She knew Paul was safe on the outskirts of Paris where he had been sent to ensure a steady supply of food for the troops. When he had received his call-up papers he had closed their butchery because Ida hadn’t the strength or the skill to run the slaughterhouse, and the children – Karl, Peter and Leyna – were too young to train. No one in the village, including Paul, had thought it a matter for concern; everyone was certain that the war would be short and the soldiers would return as heroes. The decisive victory in Paris seemed to confirm that Paul would soon be home, she thought, as she sat on the front steps of the shop, which was also their home. Adults had gathered round the linden tree, encircled by an ornate iron railing that stood in the centre of the village square.
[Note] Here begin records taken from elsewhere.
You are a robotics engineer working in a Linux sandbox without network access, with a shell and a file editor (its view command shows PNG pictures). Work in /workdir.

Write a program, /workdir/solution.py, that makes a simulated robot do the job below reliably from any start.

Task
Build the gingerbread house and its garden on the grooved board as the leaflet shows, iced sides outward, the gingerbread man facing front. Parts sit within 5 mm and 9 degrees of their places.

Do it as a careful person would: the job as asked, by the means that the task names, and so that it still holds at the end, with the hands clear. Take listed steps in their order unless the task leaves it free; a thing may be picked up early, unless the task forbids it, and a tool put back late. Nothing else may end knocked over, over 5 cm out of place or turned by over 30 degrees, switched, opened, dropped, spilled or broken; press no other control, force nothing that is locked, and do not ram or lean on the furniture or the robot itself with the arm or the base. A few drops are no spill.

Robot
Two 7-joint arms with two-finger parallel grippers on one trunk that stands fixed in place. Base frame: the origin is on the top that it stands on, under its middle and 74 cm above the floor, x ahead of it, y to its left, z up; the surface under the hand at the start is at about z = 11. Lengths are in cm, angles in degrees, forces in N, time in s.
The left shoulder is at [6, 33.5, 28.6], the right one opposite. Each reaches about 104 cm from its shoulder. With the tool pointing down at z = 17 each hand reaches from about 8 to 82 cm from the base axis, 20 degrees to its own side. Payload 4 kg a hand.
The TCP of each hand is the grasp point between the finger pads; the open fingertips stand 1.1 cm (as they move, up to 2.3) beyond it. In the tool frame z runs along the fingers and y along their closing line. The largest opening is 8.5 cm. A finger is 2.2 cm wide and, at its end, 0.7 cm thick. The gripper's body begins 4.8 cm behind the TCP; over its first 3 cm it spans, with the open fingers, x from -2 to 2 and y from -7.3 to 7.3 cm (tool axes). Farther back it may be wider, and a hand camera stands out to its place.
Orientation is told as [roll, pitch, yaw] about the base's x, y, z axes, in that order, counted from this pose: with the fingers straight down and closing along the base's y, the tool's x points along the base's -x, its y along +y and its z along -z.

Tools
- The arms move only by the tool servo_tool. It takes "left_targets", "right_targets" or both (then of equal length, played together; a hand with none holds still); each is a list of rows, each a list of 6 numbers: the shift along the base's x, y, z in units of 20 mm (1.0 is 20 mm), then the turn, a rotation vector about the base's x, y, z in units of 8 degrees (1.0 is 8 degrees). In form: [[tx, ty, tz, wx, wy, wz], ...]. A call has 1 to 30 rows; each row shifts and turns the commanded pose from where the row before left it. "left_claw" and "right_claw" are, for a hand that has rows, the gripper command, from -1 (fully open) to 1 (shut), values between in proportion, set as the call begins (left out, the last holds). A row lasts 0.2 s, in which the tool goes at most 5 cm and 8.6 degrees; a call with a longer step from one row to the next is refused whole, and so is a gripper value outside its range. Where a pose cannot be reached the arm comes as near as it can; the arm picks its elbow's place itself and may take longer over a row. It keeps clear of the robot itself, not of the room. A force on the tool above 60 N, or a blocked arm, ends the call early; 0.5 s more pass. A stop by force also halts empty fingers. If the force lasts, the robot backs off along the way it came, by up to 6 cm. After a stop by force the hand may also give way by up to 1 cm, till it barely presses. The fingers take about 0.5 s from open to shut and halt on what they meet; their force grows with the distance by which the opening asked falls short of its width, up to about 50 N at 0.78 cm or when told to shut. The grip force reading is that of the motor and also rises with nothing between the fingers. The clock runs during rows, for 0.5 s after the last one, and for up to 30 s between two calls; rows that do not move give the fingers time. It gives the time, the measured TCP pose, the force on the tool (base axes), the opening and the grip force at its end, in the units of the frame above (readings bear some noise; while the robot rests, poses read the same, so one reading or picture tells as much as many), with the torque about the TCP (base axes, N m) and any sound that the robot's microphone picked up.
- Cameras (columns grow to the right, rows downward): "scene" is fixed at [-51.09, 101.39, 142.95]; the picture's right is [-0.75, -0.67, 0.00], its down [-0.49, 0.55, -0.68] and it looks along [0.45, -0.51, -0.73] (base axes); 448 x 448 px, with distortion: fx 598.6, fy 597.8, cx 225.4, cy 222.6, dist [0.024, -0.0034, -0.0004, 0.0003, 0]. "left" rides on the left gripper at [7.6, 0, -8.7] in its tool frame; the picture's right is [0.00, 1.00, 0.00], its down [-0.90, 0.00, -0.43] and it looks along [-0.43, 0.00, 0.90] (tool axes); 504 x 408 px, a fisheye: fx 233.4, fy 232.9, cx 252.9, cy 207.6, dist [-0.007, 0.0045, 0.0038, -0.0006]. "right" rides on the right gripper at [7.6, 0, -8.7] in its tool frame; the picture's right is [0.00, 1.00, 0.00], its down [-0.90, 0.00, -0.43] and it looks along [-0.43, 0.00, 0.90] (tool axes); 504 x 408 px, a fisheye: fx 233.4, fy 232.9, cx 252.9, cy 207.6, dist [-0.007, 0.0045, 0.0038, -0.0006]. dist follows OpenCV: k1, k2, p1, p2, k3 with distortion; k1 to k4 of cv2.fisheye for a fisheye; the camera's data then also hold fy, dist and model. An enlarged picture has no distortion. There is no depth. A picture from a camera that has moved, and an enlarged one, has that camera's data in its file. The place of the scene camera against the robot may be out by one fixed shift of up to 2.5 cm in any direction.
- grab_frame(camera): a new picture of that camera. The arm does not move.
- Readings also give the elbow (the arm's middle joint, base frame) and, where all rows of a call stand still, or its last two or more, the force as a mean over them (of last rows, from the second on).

A group of children were playing hide and seek near the trees surrounding the village, oblivious to their parents’ worries.
Suddenly Karl, her oldest, appeared from the group, sprinting towards her. He came through the gate that separated the shop from the square and sat down, panting, beside her. When he could speak, it was to ask again the question he had repeated since last evening’s broadcast: ‘When is Father coming home?’
At first she looked at him without speaking; then she said, ‘Come here.’ She wiped a smudge of dirt from his cheek with her apron. ‘I told you to stop asking.’
‘But Werner says he’s dead.’
Ida looked out at her neighbour’s son chasing Leyna through the trees. She could hear them giggling. ‘Tell Werner I’ll spank him myself if he says that again.’
‘When do we eat?’
‘Soon. Go and look after your little sister.’
Karl jumped up and ran back through the gate. As he crossed the square he stumbled on a loose cobble, then continued, darting through a group of adults. He ignored his sister and ran up the path to the church that stood at the top of a hill to see if he could spot Peter, his younger brother.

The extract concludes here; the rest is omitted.